Pre-germinated brown rice alleviates non-alcoholic fatty liver disease induced by high fructose and high fat intake in rat

Abstract

In past researches, we had been proved the action mechanism of pre-germinated brown rice (PGBR) to treat metabolic syndrome and diabetes mellitus. This study was to investigate the protective effect of PGBR in high fructose and high fat-induced non-alcoholic fatty liver disease (NAFLD) in rodents. WKY rats were divided into: Control group was fed normal drinking water and diet; FLD group was fed 10% high-fructose-water (HFW) and high-fat-diet (HFD); PGBR group was given HFW, and HFD mixed PGBR. After four weeks, the body, hepatic and cardiac weight gains of FLD group had significant increases than that of Control group. The enhanced blood pressure and heart rate, hypertriglyceridemia, hyperuricemia, and higher liver function index (GPT levels) were observed; meanwhile, the IL-6 and TNF-α levels of serum, and TG level of liver were also elevated in FLD group. The related protein expressions of lipid synthesis, inflammation, cardiac fibrosis, and hypertrophy were deteriorated by HFW/HFD. However, in treatment group, PGBR decreased all above influenced parameters, additionally GOT; and related protein expressions. PGBR treated HFW/HFD-induced NAFLD and cardiac complications might be via improving lipid homeostasis, and inhibiting inflammation. Together, PGBR could be used as a healthy food for controlling NAFLD and its' cardiac dysfunction.

Keywords: NAFLD; PGBR; cardiac fibrosis and hypertrophy; inflammation.

Fig. 1.

The effects of PGBR on the fructose metabolism and lipid synthesis pathway in liver from NAFLD WKY. (A) Representative western blot images of protein bands. (B) Analysis of protein band density ratios after normalization against β-actin.
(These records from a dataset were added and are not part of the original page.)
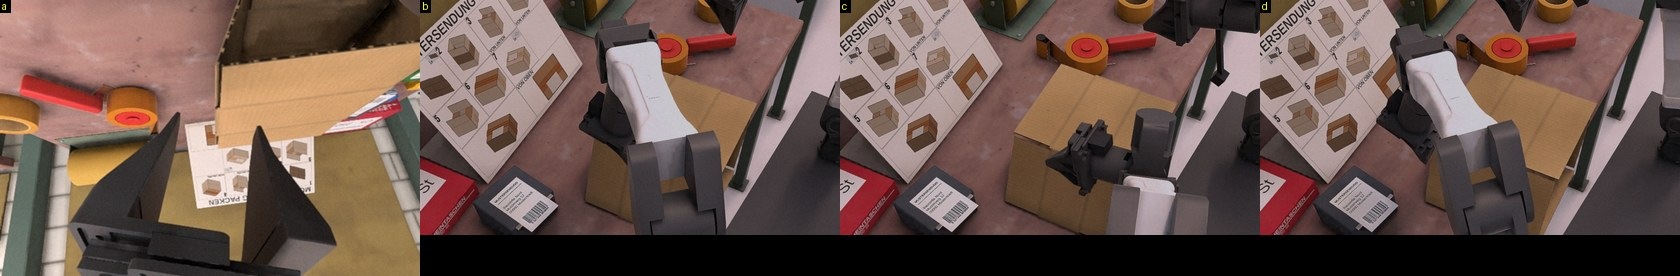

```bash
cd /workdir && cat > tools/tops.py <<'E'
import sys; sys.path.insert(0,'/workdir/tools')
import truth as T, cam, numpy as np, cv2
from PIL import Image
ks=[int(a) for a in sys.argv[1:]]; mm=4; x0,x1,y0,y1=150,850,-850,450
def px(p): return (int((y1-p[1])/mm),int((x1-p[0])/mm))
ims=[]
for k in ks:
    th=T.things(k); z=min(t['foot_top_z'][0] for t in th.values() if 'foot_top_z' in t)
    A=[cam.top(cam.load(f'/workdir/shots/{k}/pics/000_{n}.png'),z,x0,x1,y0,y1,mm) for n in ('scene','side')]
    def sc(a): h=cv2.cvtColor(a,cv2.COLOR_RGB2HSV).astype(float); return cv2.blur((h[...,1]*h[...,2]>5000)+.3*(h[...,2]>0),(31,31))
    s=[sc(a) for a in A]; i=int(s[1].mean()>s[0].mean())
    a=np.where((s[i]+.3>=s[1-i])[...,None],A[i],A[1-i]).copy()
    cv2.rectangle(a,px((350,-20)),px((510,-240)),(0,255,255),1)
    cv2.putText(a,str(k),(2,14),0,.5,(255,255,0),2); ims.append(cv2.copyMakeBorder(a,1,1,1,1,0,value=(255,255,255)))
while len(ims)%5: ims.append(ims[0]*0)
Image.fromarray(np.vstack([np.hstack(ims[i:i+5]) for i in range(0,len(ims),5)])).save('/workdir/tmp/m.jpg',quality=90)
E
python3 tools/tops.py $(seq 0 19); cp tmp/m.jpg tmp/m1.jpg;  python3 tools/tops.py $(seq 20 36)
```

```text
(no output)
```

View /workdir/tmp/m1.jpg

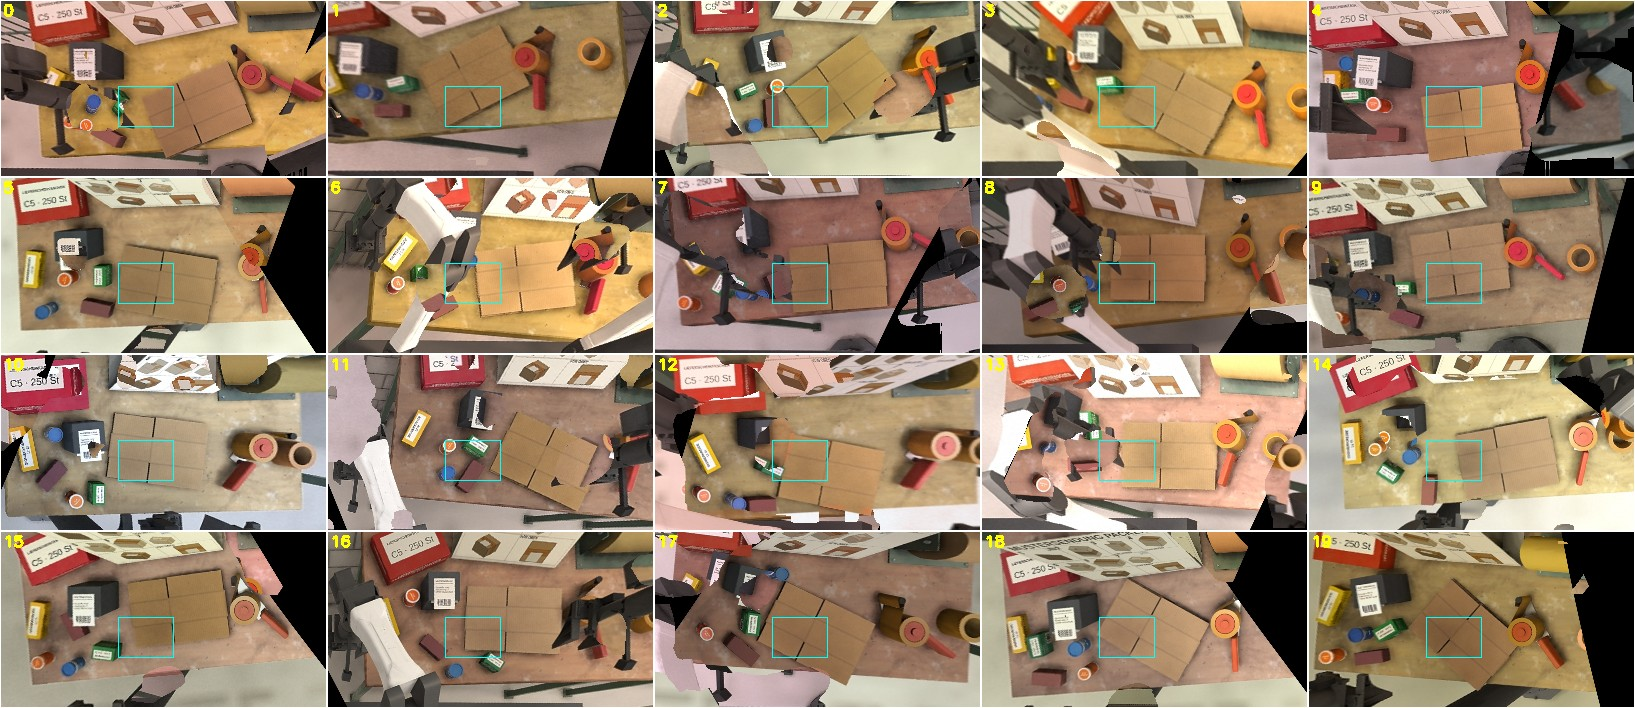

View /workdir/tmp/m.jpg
Values are represented as means ± SD (n = 8). *p<0.05 (compared to Control group), ‍^#p<0.05 (compared to FLD group).

Fig. 2.

The effects of PGBR on the inflammatory signaling and antioxidant enzymes in liver from NAFLD WKY. (A) Representative western blot images of protein bands. (B) Analysis of protein band density ratios after normalization against β-actin. Values are represented as means ± SD (n = 8). *p<0.05 (compared to Control group), ‍^#p<0.05 (compared to FLD group).

Fig. 3.

The effects of PGBR on the inflammatory signaling in heart from NAFLD WKY. (A) Representative western blot images of protein bands. (B) Analysis of protein band density ratios after normalization against β-actin. Values are represented as means ± SD. (n = 8). *p<0.05 (compared to Control group), ‍^#p<0.05 (compared to FLD group).

Fig. 4.

The effects of PGBR on aberrant cardiac hypertrophy and fibrosis markers in heart from NAFLD WKY. (A) Representative western blot images of protein bands. (B) Analysis of protein bands density ratio after normalization against β-actin. Values are represented as means ± SD (n = 8). *p<0.05 (compared to control group), ‍^#p<0.05 (compared to DM group).

Fig. 5.

Hypothetical mechanisms of PGBR in high fructose/high fat intake-induced non-alcoholic fatty liver disease (NAFLD). The action mechanisms of PGBR ameliorating the metabolism of fructose and the biosynthesis of lipids, expression of PPARs and inflammation. Taken together, PGBR was able to ameliorate hypertriglyceridemia, hyperuricemia, liver function index, hepatic weight gain; and improved blood pressure and heart rate enhancement, cardiac hypertrophy and fibrosis, cardiac weight gain.